Pour la Betclic Élite, le refus d’engagement de Monaco devrait conduire au maintien de Saint-Quentin dans l’élite. Quinzième du dernier championnat avant d’être éliminé lors des play-offs d’Élite 2, le club picard attend encore la confirmation de son repêchage. Monaco doit également être remplacé par l’Asvel lors de la Supercoupe, organisée les 19 et 20 septembre. Pour la Roca Team, l’enjeu est vital : sans engagement en première ou deuxième division, l’existence même de sa structure professionnelle se retrouve menacée.
Un symbole fragilisé
Depuis son installation au sommet du basket français et européen, Monaco incarnait l’un des projets les plus ambitieux du continent. La Roca Team avait attiré des joueurs majeurs, disputé la finale de l’Euroligue en 2025 et imposé une puissance sportive rare dans le championnat de France.

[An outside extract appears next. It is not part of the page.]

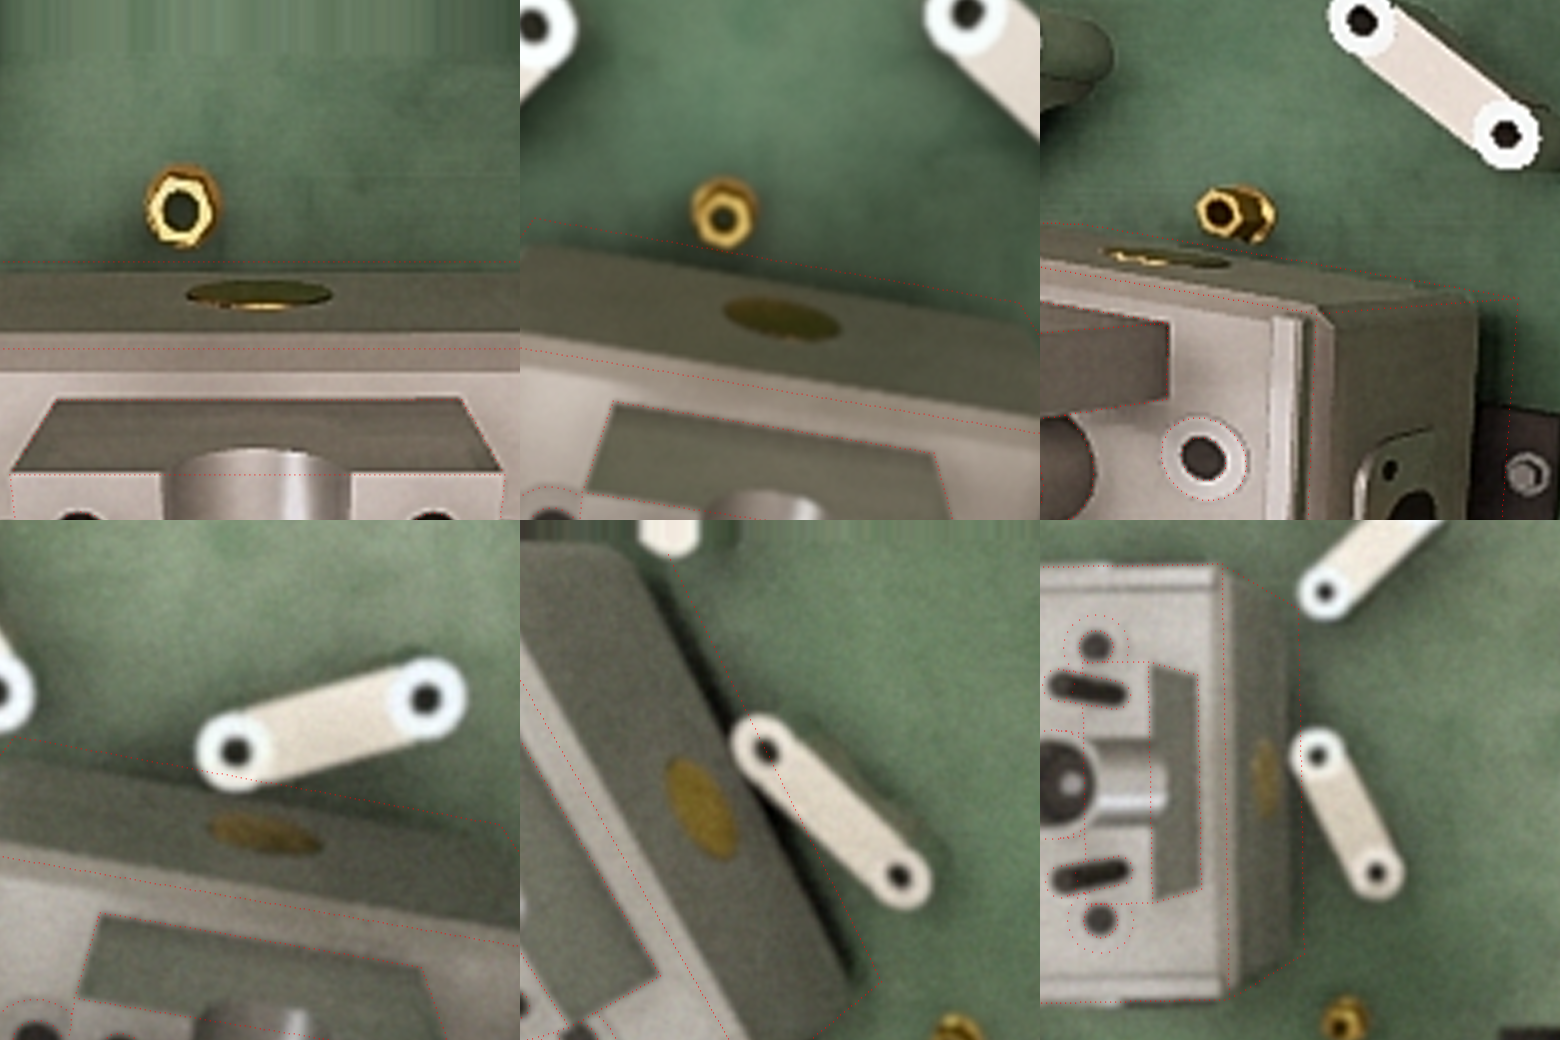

Dans son communiqué, Monaco reconnaît que des erreurs ont été commises et que les instances n’ont pas toujours disposé des garanties qu’elles étaient en droit d’attendre.
Monaco continue désormais de plaider sa cause devant la FFBB. Mais après la DNCCG, la chambre d’appel et le CNOSF, le temps presse dangereusement. Le club qui soulevait le trophée de champion de France à la fin du mois de juin joue maintenant, dans les bureaux fédéraux, une partie autrement plus décisive que celles gagnées sur le parquet.